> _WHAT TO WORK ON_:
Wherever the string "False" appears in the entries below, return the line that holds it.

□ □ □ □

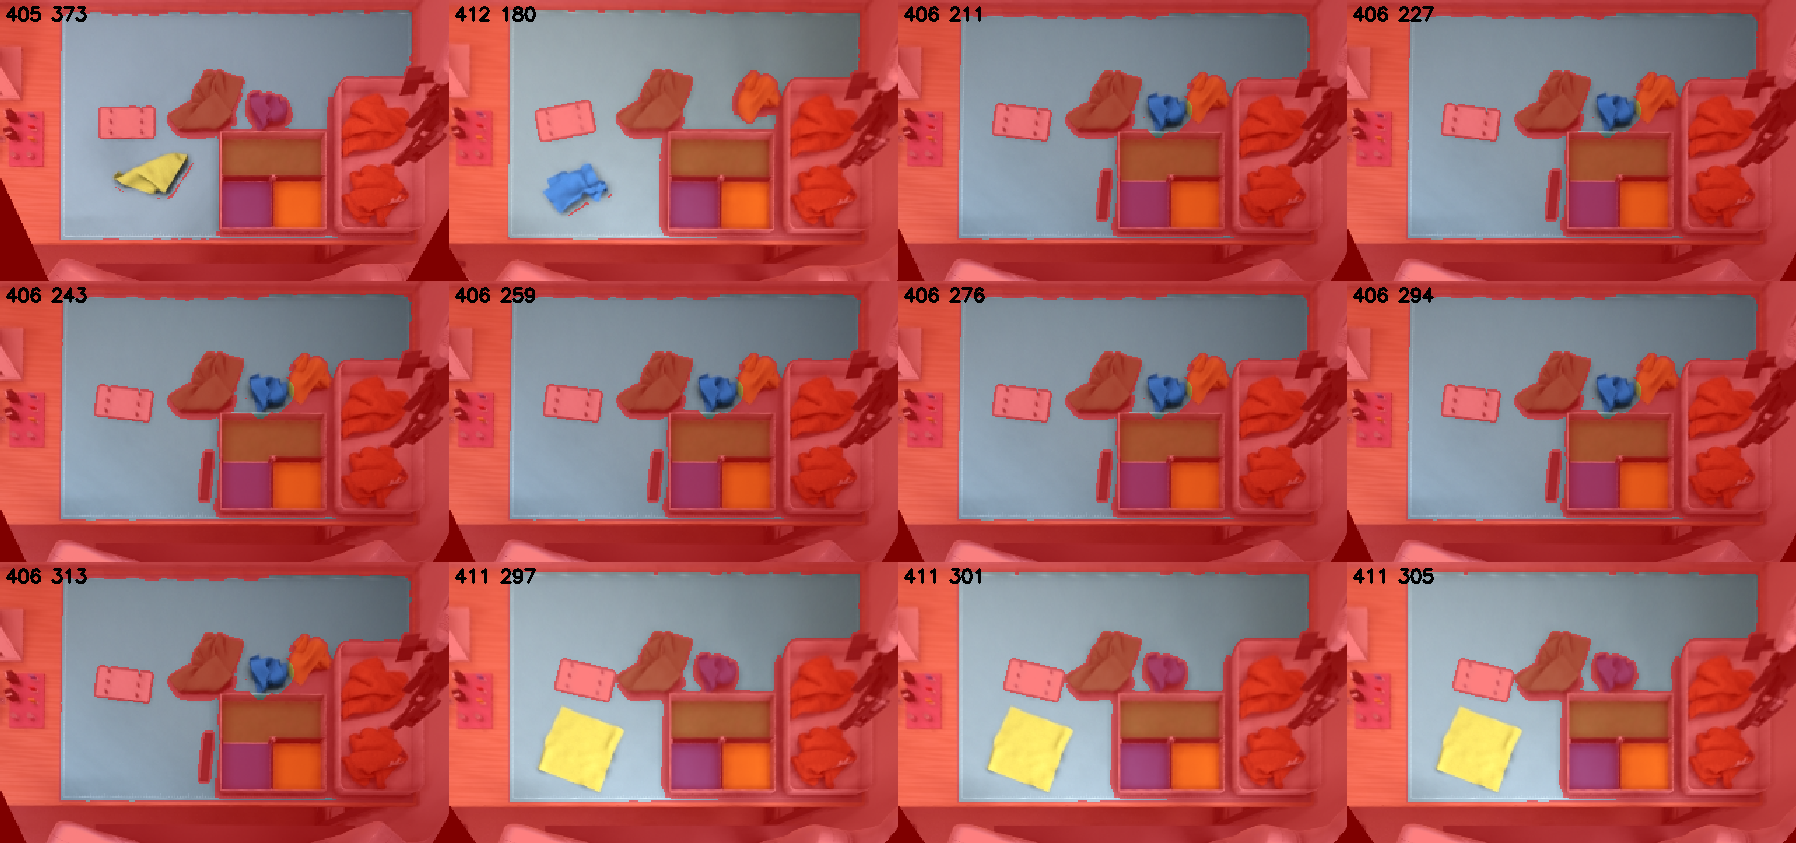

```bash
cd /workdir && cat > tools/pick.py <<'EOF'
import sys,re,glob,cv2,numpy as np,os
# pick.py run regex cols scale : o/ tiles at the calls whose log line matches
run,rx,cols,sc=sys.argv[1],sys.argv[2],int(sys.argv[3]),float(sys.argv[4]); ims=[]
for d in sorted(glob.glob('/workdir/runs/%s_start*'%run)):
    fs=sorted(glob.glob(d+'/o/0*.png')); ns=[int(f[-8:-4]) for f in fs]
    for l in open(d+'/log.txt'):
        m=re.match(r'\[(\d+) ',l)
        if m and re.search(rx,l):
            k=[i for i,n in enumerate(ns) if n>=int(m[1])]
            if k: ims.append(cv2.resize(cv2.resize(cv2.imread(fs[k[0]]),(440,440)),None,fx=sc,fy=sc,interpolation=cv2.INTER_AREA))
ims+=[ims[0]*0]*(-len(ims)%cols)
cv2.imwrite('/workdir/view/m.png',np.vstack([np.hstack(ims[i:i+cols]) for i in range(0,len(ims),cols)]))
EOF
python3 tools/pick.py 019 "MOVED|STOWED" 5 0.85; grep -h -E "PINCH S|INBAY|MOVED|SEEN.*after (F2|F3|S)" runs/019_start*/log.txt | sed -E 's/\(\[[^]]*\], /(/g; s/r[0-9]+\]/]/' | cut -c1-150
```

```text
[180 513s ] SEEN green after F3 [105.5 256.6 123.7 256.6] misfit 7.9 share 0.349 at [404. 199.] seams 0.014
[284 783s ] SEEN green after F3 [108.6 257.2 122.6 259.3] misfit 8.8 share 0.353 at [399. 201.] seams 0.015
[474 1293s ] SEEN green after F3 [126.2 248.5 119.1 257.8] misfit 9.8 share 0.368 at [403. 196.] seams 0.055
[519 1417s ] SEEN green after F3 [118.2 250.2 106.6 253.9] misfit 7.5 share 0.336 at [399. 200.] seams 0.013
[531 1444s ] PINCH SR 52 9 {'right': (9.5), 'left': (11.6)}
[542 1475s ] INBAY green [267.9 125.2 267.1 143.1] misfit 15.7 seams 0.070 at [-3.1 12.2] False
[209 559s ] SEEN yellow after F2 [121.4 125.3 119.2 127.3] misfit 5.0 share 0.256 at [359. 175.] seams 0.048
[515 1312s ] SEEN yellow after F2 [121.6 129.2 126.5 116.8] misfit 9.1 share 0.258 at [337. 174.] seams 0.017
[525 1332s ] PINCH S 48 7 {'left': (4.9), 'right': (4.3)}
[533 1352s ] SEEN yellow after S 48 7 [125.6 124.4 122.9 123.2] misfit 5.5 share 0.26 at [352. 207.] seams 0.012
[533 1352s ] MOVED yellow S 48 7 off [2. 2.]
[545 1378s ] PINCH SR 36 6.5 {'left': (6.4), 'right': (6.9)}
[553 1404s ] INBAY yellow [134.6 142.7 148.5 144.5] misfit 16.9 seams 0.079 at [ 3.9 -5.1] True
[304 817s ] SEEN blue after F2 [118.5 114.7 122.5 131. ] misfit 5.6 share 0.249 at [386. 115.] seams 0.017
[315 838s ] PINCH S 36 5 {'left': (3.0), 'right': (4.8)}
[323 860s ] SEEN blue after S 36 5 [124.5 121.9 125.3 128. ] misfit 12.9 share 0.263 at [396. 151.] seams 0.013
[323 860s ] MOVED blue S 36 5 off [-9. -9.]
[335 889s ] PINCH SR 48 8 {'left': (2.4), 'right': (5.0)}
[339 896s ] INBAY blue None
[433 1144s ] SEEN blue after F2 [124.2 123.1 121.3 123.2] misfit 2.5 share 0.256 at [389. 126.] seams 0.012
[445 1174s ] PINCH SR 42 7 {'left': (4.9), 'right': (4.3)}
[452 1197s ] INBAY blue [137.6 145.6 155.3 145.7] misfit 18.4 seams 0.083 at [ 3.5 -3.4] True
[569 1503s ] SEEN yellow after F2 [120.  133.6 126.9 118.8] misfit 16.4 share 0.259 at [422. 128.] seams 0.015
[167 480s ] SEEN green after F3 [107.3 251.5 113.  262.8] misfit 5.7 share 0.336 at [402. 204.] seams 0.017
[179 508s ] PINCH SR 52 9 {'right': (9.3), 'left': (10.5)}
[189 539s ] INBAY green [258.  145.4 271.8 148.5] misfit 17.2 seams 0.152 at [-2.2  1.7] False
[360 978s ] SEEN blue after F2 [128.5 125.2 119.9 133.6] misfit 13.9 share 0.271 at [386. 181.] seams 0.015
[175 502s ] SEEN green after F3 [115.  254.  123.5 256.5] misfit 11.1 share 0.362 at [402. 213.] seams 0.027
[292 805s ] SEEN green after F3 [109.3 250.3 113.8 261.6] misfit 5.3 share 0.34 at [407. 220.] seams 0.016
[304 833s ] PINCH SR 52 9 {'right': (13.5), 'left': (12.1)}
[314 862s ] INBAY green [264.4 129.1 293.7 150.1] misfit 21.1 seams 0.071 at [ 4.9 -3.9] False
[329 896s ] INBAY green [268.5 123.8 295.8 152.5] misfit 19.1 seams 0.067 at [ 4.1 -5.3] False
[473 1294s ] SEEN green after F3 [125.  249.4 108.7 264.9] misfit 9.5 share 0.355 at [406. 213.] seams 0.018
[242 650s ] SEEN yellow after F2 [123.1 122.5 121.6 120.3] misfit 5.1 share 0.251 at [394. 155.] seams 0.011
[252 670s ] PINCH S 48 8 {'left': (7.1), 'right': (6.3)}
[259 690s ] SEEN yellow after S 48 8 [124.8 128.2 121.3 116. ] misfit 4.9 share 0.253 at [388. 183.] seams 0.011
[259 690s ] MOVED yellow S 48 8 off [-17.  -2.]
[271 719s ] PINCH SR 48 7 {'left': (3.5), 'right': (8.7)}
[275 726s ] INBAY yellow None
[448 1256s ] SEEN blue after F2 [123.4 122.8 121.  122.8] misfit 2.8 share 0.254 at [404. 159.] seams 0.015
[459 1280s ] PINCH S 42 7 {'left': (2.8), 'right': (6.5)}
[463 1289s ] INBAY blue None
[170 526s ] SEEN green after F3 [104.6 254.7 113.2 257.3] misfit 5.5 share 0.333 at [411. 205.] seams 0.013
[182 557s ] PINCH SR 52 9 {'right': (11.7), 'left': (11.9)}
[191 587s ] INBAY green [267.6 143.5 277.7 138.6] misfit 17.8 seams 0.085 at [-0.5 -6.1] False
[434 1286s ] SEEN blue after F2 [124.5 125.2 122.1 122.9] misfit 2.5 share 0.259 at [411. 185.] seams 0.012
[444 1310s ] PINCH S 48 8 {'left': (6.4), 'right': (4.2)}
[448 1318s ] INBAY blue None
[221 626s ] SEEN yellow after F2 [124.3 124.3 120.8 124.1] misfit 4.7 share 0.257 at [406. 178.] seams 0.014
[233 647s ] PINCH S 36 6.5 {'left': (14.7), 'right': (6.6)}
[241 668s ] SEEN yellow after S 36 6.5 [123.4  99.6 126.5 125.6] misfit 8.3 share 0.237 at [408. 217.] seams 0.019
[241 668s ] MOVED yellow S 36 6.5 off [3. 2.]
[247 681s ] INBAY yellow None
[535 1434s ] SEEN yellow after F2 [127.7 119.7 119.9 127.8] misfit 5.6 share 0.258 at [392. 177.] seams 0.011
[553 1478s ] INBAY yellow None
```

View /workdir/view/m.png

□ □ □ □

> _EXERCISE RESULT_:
[542 1475s ] INBAY green [267.9 125.2 267.1 143.1] misfit 15.7 seams 0.070 at [-3.1 12.2] False
[189 539s ] INBAY green [258.  145.4 271.8 148.5] misfit 17.2 seams 0.152 at [-2.2  1.7] False
[314 862s ] INBAY green [264.4 129.1 293.7 150.1] misfit 21.1 seams 0.071 at [ 4.9 -3.9] False
[329 896s ] INBAY green [268.5 123.8 295.8 152.5] misfit 19.1 seams 0.067 at [ 4.1 -5.3] False
[191 587s ] INBAY green [267.6 143.5 277.7 138.6] misfit 17.8 seams 0.085 at [-0.5 -6.1] False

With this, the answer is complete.